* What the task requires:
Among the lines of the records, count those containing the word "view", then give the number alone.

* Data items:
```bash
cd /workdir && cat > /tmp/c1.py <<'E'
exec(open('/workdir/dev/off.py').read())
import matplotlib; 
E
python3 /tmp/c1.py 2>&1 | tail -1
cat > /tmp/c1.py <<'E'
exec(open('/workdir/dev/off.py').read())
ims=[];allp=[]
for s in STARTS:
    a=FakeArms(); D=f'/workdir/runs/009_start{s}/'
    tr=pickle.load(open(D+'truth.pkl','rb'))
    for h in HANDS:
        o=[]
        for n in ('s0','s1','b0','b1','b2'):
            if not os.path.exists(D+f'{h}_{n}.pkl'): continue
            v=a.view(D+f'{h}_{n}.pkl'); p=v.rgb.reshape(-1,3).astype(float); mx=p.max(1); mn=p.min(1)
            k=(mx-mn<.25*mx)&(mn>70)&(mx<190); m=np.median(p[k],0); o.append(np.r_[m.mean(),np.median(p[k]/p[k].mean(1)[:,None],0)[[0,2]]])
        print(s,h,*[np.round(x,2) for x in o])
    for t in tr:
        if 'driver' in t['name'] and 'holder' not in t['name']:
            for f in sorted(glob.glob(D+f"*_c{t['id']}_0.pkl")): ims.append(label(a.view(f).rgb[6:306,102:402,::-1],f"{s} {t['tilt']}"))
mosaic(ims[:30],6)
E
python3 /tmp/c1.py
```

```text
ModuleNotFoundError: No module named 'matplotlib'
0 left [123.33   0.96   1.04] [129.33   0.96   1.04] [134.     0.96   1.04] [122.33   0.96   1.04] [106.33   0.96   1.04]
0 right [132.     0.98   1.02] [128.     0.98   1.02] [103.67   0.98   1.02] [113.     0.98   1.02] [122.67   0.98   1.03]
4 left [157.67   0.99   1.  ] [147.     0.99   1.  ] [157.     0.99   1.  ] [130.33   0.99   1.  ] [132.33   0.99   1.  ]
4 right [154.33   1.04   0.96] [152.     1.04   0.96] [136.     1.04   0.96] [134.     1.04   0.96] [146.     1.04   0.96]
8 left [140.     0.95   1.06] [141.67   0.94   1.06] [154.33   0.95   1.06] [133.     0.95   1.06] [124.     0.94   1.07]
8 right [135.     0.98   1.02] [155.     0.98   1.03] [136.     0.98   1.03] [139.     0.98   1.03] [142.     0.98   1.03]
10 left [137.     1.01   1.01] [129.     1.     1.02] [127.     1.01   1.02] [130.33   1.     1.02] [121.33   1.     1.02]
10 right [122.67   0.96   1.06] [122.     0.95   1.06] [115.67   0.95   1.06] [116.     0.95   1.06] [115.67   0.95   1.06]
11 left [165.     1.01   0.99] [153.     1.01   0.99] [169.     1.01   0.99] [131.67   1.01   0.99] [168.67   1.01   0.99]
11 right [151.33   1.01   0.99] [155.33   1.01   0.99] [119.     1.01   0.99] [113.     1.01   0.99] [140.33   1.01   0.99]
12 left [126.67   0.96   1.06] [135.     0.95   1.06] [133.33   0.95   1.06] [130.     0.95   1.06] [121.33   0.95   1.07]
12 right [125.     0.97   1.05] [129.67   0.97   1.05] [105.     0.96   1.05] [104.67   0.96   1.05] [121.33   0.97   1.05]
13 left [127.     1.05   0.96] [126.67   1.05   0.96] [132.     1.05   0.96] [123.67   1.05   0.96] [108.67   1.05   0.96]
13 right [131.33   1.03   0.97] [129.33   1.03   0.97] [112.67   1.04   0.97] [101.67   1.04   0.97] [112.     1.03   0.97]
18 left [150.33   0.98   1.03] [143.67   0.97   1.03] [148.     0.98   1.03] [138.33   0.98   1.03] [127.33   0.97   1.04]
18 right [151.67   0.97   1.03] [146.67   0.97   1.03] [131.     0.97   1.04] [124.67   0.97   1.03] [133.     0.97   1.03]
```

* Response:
2